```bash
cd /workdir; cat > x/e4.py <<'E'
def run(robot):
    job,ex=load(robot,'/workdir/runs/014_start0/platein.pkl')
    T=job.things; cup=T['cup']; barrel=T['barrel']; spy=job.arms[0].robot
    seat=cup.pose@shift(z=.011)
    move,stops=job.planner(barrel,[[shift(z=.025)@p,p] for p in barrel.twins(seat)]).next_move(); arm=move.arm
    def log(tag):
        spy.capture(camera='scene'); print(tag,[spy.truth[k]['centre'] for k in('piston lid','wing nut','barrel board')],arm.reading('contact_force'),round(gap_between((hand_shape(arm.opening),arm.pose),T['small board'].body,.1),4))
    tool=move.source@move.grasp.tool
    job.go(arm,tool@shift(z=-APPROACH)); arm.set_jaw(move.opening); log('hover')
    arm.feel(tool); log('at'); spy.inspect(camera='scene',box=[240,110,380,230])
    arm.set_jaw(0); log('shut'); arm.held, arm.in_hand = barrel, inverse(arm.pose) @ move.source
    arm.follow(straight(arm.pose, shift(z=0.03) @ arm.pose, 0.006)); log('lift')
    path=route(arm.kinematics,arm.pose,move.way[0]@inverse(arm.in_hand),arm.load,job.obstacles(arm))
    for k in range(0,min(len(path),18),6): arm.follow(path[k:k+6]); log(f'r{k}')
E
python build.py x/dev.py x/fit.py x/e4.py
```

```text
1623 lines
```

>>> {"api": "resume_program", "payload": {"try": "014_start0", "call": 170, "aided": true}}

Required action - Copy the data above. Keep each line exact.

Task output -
```bash
cd /workdir; cat > x/e4.py <<'E'
def run(robot):
    job,ex=load(robot,'/workdir/runs/014_start0/platein.pkl')
    T=job.things; cup=T['cup']; barrel=T['barrel']; spy=job.arms[0].robot
    seat=cup.pose@shift(z=.011)
    move,stops=job.planner(barrel,[[shift(z=.025)@p,p] for p in barrel.twins(seat)]).next_move(); arm=move.arm
    def log(tag):
        spy.capture(camera='scene'); print(tag,[spy.truth[k]['centre'] for k in('piston lid','wing nut','barrel board')],arm.reading('contact_force'),round(gap_between((hand_shape(arm.opening),arm.pose),T['small board'].body,.1),4))
    tool=move.source@move.grasp.tool
    job.go(arm,tool@shift(z=-APPROACH)); arm.set_jaw(move.opening); log('hover')
    arm.feel(tool); log('at'); spy.inspect(camera='scene',box=[240,110,380,230])
    arm.set_jaw(0); log('shut'); arm.held, arm.in_hand = barrel, inverse(arm.pose) @ move.source
    arm.follow(straight(arm.pose, shift(z=0.03) @ arm.pose, 0.006)); log('lift')
    path=route(arm.kinematics,arm.pose,move.way[0]@inverse(arm.in_hand),arm.load,job.obstacles(arm))
    for k in range(0,min(len(path),18),6): arm.follow(path[k:k+6]); log(f'r{k}')
E
python build.py x/dev.py x/fit.py x/e4.py
```

```text
1623 lines
```

>>> {"api": "resume_program", "payload": {"try": "014_start0", "call": 170, "aided": true}}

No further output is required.